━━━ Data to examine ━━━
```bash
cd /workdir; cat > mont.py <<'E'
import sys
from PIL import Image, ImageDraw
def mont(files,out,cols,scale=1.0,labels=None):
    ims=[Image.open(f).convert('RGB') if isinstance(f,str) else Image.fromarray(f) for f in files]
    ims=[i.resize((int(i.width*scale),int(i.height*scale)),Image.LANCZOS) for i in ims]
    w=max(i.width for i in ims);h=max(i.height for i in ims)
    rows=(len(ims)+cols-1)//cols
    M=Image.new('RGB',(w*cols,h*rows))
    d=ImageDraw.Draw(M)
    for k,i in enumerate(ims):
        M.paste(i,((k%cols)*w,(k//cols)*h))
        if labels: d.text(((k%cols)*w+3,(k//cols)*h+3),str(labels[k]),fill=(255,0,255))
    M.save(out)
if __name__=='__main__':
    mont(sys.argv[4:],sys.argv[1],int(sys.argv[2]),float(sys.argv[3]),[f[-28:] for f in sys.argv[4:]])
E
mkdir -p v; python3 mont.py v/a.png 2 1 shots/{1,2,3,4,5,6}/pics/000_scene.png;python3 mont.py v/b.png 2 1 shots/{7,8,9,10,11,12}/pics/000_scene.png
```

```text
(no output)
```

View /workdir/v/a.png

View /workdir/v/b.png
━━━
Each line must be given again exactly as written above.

```bash
cd /workdir; cat > mont.py <<'E'
import sys
from PIL import Image, ImageDraw
def mont(files,out,cols,scale=1.0,labels=None):
    ims=[Image.open(f).convert('RGB') if isinstance(f,str) else Image.fromarray(f) for f in files]
    ims=[i.resize((int(i.width*scale),int(i.height*scale)),Image.LANCZOS) for i in ims]
    w=max(i.width for i in ims);h=max(i.height for i in ims)
    rows=(len(ims)+cols-1)//cols
    M=Image.new('RGB',(w*cols,h*rows))
    d=ImageDraw.Draw(M)
    for k,i in enumerate(ims):
        M.paste(i,((k%cols)*w,(k//cols)*h))
        if labels: d.text(((k%cols)*w+3,(k//cols)*h+3),str(labels[k]),fill=(255,0,255))
    M.save(out)
if __name__=='__main__':
    mont(sys.argv[4:],sys.argv[1],int(sys.argv[2]),float(sys.argv[3]),[f[-28:] for f in sys.argv[4:]])
E
mkdir -p v; python3 mont.py v/a.png 2 1 shots/{1,2,3,4,5,6}/pics/000_scene.png;python3 mont.py v/b.png 2 1 shots/{7,8,9,10,11,12}/pics/000_scene.png
```

```text
(no output)
```

View /workdir/v/a.png

View /workdir/v/b.png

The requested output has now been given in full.